2016 Fiction Literary Maneuvers Challenge Winner January 2016
Kassandra hung limp against her chains, arms pulled taut in a V above her head. Her hair draped down across her face, covering her eyes. All the better, she thought, as there was nothing worth seeing—just bare, stone walls and cold shadows. Her knees scraped the rough tile beneath her, but the aching in her body had long since numbed. She tried pushing herself to her feet, to alleviate the strain on her shoulders, failing easily.
In her tomb, she drifted through the darkness of time like a hollow log caught within a mudslide. Minutes, hours, moments trudged by, listless and forgotten. The few memories she clung to must have been hallucinations, she guessed, as she watched the image of herself scratching at smooth, white walls unlike those which surrounded her.
Without warning, the heavy door to her room creaked open, a sudden burst of torchlight slicing at her eyes. “My dear,” a man’s voice greeted as the painful glare approached her, “the king has requested your service. He’s putting together a battle plan and would like your advice as to the best course of action.” As he drew closer and circled her, she recognized the hideous smirk behind his words—the clammy grip of his fingers as they slid down her neck, across her breasts.
“Your king can rot,” she seethed. “You all can rot, the lot of you.”
“Such malice!” he grinned. “A beautiful voice wasted on such hateful words.” The man dropped a sack from his shoulder to the ground in front of her. He poured its contents—a heap of dried leaves and flowers—into a bronze bowl situated between them. “Not that it matters much. The offering will bring you ’round shortly.”
As he arranged the gift, a strong scent of spice and ash wafted up, filling Kassandra’s nose and throat. “Please,” she coughed, “don’t do this! The dreams mean nothing. Don’t you see that?”
“On the contrary, my sweet,” he said, lighting a sprig off his torch, dropping it into the kindling. “Your visions have brought the king much wisdom, as cryptic as your words may sometimes seem.” His task finished, he traced his hand up her jawline, clenching the hair at the back of her head in his fist. She yelped as he pulled her toward him, “Do not squander your gift, dear. Without that, there’s really only one use left for you.” He laughed, tossing her back against her restraints. “I’ll be back for your wisdom when the smoke has cleared.” She dangled helplessly as he and the firelight faded into the darkness. The sound of a door slammed shut somewhere beyond her.
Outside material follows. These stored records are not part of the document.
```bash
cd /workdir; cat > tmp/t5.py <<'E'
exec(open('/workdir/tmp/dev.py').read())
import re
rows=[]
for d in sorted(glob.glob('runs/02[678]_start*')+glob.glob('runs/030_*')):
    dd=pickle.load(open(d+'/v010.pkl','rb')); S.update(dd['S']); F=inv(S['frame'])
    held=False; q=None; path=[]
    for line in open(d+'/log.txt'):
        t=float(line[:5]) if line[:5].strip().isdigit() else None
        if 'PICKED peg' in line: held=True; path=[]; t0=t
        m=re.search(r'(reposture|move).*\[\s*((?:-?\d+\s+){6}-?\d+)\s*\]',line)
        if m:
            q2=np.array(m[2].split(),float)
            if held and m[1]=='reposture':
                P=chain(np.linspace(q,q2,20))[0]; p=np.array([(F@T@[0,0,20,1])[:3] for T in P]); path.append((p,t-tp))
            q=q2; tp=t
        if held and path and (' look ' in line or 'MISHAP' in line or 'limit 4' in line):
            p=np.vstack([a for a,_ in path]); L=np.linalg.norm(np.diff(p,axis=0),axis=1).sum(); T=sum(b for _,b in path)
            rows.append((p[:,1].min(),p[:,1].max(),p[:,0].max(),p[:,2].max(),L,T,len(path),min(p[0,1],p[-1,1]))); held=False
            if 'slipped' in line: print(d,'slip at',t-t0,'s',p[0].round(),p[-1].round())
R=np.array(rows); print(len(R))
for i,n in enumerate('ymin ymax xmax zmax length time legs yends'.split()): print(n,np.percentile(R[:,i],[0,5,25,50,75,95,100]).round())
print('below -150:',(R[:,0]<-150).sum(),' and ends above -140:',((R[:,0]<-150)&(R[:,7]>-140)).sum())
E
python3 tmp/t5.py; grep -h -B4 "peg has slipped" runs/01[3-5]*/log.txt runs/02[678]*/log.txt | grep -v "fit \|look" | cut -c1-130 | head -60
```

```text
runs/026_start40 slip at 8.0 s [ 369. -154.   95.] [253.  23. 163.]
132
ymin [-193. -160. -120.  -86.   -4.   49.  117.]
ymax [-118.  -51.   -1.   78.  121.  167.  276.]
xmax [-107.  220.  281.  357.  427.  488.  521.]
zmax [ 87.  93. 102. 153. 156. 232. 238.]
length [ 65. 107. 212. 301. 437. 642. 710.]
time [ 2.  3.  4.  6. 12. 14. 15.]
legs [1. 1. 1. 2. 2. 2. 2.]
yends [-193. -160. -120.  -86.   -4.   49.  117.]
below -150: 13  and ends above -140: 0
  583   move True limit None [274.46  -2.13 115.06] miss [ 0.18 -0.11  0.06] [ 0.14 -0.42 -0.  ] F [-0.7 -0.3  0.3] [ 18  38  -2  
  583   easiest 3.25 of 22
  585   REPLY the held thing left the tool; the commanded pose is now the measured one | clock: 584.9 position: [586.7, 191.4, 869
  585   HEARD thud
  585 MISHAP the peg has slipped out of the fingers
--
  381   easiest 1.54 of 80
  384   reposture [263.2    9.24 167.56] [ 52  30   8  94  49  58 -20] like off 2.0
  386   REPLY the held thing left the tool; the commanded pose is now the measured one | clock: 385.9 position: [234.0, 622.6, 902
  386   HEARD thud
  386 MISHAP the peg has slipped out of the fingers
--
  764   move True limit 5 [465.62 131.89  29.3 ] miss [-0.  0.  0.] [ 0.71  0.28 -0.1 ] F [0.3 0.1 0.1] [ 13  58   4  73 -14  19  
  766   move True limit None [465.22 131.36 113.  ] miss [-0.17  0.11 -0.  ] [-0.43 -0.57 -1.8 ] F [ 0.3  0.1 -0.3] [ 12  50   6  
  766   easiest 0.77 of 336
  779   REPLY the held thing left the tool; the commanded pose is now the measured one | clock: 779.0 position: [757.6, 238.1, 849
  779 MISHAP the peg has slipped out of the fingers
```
Tears rolled down her cheeks as the offering caught fire. She struggled against the irons at her wrists, turning her head as best she could away from the smoke as it billowed forth, slowly filling the room. Stray embers bit into bare flesh as the choking fumes consumed her. In her mind, she once again watched herself clawing desperately at strange, slick walls which now yellowed and rotted the more she dug into them.
With each slow moment, she faded more deeply into the haze between æther and reality. Her hands scrambled, grasping for something solid, as the light of Olympus fell upon her. In its wake, the inward image of herself quietly dissolved.
“Gods!” she gasped, her eyes bright and widened, enamored by the flashing, insane tumult of infinity.